HONG KONG: Asian investors on Thursday cheered Donald Trump’s decision to delay a hike in tariffs on Chinese goods and Beijing’s announcement that it would remove a range of US products from its own planned levies.
The moves signal an easing of tensions between the two economic superpowers ahead of a much-anticipated meeting of top-level negotiators next month.
They also provided an extra shot in the arm for investors as they await key announcements from the US and European central banks that are expected to see a further easing of monetary policy.
In a tweet on Wednesday night, Trump said: “We have agreed, as a gesture of good will, to move the increased Tariffs on 250 Billion Dollars worth of goods (25% to 30%), from October 1st to October 15th.”
He added that the delay was requested by “Vice Premier of China, Liu He, and due to the fact that the People’s Republic of China will be celebrating their 70th Anniversary”, on October 1.
Earlier in the day, China said it would temporarily exempt 16 categories of US exports from tariff increases in an olive branch to Washington before the talks take place and which Trump described as “a big move”.
The more conciliatory tone from both sides — after months of rancour — fuelled hopes they can edge towards a solution to their long-running trade war, which has jolted the global economy and stock markets.
The delay “shows Trump doesn’t want to increase tariffs before the trade talks in early October and it creates good conditions”, said Tommy Xie, an economist at Oversea-Chinese Banking Corp. “It adds to the hope that there’ll be good news from the October meeting, and markets will wait and see.”
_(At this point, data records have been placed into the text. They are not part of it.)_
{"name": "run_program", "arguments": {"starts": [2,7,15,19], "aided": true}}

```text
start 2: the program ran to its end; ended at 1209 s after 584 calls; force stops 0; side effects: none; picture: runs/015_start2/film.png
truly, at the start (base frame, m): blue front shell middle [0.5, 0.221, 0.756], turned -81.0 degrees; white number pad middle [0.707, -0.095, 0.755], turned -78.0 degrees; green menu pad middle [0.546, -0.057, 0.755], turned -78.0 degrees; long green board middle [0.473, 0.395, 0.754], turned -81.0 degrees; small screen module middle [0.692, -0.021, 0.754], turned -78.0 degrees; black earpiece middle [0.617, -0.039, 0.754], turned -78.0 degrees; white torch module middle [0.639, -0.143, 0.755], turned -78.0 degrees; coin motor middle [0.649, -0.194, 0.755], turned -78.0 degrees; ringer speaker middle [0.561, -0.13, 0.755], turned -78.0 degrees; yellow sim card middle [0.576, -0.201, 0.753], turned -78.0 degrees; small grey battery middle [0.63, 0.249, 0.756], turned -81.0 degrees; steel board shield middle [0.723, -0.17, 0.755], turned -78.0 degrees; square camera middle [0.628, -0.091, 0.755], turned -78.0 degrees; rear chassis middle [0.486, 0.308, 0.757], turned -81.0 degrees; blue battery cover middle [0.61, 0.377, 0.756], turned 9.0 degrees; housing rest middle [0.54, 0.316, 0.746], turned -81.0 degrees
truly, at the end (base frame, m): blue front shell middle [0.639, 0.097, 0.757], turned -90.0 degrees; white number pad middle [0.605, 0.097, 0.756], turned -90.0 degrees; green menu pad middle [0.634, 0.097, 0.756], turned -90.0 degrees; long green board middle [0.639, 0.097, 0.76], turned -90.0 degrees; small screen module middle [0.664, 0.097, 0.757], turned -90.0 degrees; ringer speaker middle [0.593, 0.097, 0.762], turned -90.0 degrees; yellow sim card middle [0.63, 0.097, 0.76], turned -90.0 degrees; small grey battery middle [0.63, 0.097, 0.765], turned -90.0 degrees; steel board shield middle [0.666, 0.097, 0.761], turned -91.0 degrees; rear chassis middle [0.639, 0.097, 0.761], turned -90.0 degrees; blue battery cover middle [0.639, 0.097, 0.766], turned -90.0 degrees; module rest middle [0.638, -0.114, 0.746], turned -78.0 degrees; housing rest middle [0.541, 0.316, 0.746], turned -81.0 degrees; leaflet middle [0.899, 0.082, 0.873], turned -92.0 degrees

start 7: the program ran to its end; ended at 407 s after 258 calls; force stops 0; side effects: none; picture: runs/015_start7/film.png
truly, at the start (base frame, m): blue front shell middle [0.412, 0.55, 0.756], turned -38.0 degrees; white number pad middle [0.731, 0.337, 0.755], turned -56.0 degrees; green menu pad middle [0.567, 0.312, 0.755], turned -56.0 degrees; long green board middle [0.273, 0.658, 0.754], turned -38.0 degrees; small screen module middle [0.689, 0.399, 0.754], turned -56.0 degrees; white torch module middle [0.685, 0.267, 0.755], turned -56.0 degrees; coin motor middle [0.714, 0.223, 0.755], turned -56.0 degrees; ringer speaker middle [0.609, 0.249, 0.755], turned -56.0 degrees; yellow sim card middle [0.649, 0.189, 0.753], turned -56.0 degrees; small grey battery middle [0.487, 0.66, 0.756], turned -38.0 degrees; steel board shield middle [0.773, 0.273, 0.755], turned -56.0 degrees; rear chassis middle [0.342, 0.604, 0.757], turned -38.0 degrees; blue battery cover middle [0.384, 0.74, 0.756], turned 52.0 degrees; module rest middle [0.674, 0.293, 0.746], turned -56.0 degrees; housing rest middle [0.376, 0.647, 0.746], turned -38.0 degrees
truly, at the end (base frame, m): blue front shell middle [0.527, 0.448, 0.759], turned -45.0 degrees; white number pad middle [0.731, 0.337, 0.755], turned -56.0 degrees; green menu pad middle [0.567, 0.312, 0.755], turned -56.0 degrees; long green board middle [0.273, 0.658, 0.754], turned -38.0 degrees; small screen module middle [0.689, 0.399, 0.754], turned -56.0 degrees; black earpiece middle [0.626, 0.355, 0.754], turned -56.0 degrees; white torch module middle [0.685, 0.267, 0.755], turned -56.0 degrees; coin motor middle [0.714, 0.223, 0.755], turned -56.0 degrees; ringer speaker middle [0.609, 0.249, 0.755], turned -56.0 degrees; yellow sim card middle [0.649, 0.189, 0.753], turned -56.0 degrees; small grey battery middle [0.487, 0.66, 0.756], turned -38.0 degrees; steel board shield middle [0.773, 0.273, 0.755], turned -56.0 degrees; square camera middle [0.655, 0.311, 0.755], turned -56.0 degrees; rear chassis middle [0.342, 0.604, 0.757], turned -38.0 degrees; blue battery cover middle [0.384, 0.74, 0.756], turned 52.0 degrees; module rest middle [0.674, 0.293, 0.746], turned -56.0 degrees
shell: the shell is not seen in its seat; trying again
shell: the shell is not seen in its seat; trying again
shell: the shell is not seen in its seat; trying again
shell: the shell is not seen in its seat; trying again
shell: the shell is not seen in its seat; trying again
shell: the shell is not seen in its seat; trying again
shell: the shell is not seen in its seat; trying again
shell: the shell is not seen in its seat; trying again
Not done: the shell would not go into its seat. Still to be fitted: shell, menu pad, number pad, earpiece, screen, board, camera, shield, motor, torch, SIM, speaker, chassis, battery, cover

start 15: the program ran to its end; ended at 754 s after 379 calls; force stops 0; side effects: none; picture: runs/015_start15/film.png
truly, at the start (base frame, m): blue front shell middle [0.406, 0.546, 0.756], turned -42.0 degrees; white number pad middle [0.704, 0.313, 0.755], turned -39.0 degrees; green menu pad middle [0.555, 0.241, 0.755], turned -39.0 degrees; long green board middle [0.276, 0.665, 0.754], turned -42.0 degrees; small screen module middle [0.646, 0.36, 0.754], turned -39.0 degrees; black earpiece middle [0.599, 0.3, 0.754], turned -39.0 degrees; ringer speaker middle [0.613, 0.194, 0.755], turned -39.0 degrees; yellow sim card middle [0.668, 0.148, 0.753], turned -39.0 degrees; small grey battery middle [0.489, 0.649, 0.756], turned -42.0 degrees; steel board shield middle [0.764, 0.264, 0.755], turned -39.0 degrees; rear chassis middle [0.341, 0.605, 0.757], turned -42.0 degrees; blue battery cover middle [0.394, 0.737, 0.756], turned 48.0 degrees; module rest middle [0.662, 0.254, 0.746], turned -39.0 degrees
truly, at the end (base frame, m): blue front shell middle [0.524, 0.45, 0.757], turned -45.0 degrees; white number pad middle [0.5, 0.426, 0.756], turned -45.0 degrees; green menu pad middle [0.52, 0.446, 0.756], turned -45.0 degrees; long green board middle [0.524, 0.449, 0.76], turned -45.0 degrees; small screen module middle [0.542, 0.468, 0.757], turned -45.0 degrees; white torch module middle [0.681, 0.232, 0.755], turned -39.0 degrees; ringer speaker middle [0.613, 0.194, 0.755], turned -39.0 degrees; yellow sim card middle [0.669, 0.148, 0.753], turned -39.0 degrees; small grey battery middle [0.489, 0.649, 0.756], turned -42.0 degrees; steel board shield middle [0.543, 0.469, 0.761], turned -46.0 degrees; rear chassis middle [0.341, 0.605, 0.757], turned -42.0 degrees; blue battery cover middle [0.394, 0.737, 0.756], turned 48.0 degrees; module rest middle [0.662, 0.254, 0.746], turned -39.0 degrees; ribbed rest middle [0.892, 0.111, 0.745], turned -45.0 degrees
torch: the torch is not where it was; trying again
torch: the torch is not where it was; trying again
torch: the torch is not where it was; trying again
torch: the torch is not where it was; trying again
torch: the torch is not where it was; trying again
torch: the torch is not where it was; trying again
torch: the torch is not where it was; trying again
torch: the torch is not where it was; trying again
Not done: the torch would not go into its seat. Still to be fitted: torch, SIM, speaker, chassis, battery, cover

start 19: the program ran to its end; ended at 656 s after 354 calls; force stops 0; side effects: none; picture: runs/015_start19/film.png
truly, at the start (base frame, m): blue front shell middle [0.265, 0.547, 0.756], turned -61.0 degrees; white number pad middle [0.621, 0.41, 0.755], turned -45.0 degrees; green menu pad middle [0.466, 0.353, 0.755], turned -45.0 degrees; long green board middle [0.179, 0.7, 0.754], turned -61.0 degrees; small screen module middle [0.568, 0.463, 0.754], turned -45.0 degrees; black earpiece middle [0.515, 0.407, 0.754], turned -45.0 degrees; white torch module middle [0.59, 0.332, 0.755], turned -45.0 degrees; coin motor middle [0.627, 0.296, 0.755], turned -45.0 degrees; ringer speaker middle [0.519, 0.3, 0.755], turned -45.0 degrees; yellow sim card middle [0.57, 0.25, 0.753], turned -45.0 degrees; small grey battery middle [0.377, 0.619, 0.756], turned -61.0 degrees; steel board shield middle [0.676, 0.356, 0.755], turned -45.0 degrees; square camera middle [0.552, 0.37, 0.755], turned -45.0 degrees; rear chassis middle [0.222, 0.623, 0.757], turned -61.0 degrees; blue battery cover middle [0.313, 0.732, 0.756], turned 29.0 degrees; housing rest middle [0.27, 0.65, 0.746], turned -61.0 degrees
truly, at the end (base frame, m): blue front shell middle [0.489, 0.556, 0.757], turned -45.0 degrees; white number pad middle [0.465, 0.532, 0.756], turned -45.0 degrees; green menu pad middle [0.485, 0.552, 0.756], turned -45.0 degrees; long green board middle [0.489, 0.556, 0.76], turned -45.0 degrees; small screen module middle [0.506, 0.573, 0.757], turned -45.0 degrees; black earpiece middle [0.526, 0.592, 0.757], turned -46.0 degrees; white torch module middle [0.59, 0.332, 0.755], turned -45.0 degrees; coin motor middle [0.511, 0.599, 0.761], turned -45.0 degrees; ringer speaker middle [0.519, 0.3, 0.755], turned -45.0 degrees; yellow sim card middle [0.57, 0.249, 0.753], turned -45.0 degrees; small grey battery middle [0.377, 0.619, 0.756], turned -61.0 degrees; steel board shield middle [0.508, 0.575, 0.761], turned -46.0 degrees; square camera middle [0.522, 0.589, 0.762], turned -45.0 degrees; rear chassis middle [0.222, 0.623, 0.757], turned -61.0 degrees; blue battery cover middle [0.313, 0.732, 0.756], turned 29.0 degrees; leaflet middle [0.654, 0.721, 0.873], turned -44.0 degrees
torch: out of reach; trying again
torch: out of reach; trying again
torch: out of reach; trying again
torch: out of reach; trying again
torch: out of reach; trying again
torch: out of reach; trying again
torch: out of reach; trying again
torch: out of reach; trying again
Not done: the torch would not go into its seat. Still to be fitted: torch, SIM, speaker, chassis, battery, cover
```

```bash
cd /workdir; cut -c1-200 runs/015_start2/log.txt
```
Wednesday’s developments were broadly welcomed though Asian markets struggled to hold on to initial rallies owing to profit-taking from a healthy run-up this week.
– Central banks in focus –
Tokyo ended the morning 0.8 percent higher and Shanghai added 0.2 percent while Sydney climbed 0.5 percent. Wellington and Taipei also rose, as did Jakarta, but Hong Kong dipped 0.2 percent.
Jun Inoue, a senior economist at Mizuho Research Institute, said Trump’s move indicates he “can be flexible to get concessions from China and that he’s not trying to punish Beijing at any cost”.
The apparent easing of trade tensions boosted oil prices as the prospect of an end to the row revived hopes for demand.
However, the gains followed a sharp drop for both main contracts as traders bet on a possible return of Iranian crude to the market after the firing of Trump’s hawkish national security adviser John Bolton eased fears of a conflagration in the Middle East.
Traders are now turning their attention to Frankfurt, where the European Central Bank is expected to unveil economy-boosting stimulus. While the exact measures are unknown observers say it could cut interest rates deeper into negative territory or a new mass bond-buying drive, among other things.
Then, next week the Federal Reserve meets, with speculation rife that it will lower borrowing costs again, which would please Trump, who in a Twitter outburst on Wednesday said they should “BE BROUGHT WAY DOWN”.
In share trading, Hong Kong Exchanges and Clearing sank more than three percent after its shock bid of almost US$40 billion for the London Stock Exchange Group on Wednesday.
Reports said the proposal is likely to fail, however, as it is dependent on the LSEG scrapping a planned $27 billion takeover of US financial data provider Refinitiv, which the three-centuries-old exchange said it “remains committed” to buying.
There are also concerns about ongoing unrest in Hong Kong and the influence of China in the group, the Financial Times reported.